How To Whip Up A Healthy Chili Con Carne
Is it just me, or is chili con carne one of those childhood favorites that just gets better with time? I became a ‘tex-mex’ addict during a teenage stint living in Germany. Surrounded by Americans, my entire family soon learned to appreciate the delight of this people-pleaser. I remember going on church camps and being served big bowls of chili out of massive and seemingly never-ending vats. And certainly never saying no to seconds.

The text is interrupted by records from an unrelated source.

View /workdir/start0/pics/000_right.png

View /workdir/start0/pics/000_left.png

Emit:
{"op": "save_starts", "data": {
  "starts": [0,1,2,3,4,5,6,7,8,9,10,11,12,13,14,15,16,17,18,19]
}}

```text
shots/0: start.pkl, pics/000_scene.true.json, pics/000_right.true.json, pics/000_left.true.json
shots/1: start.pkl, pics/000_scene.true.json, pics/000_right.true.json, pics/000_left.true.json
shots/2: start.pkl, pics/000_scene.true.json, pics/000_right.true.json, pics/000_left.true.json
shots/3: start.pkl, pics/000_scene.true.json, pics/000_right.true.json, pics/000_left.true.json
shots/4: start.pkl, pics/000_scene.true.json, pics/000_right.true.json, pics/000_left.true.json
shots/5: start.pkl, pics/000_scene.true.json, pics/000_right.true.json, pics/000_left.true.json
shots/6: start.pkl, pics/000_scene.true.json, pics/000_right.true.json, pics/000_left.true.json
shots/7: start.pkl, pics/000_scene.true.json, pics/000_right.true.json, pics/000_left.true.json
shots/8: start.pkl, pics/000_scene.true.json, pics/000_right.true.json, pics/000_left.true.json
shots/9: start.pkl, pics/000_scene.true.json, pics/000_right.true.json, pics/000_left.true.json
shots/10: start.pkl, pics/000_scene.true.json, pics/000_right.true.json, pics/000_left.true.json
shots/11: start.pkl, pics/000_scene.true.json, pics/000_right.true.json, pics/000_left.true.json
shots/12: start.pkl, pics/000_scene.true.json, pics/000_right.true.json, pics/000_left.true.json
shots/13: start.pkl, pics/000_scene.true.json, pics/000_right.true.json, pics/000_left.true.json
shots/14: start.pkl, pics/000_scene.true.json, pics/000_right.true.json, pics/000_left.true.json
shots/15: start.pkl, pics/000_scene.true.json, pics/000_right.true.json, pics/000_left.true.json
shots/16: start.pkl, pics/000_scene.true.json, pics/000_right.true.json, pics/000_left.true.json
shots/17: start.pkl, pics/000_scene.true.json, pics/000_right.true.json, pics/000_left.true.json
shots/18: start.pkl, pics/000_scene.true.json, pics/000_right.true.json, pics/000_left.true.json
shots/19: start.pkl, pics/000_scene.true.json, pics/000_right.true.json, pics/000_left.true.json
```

These days I still don’t say no to seconds, but I’m happy to say the overall quality of my chili con carne is far superior to that of the ‘we can stretch it to serve 100 people’ stuff. Mind you, I had no complaints at the time!
This recipe was kindly shared by a client of mine – and has already found it’s way onto the most popular list in my kitchen. It’s a little more detailed than most of the recipes I post, but well worth the added effort – particularly when it means leftovers for the next night or for a healthy and satisfying lunch.
Fran’s Chili Con Carne – The Mix
- 1-2 tablespoons refined coconut oil (refined so it doesn’t taste like coconut, but make sure it’s organic)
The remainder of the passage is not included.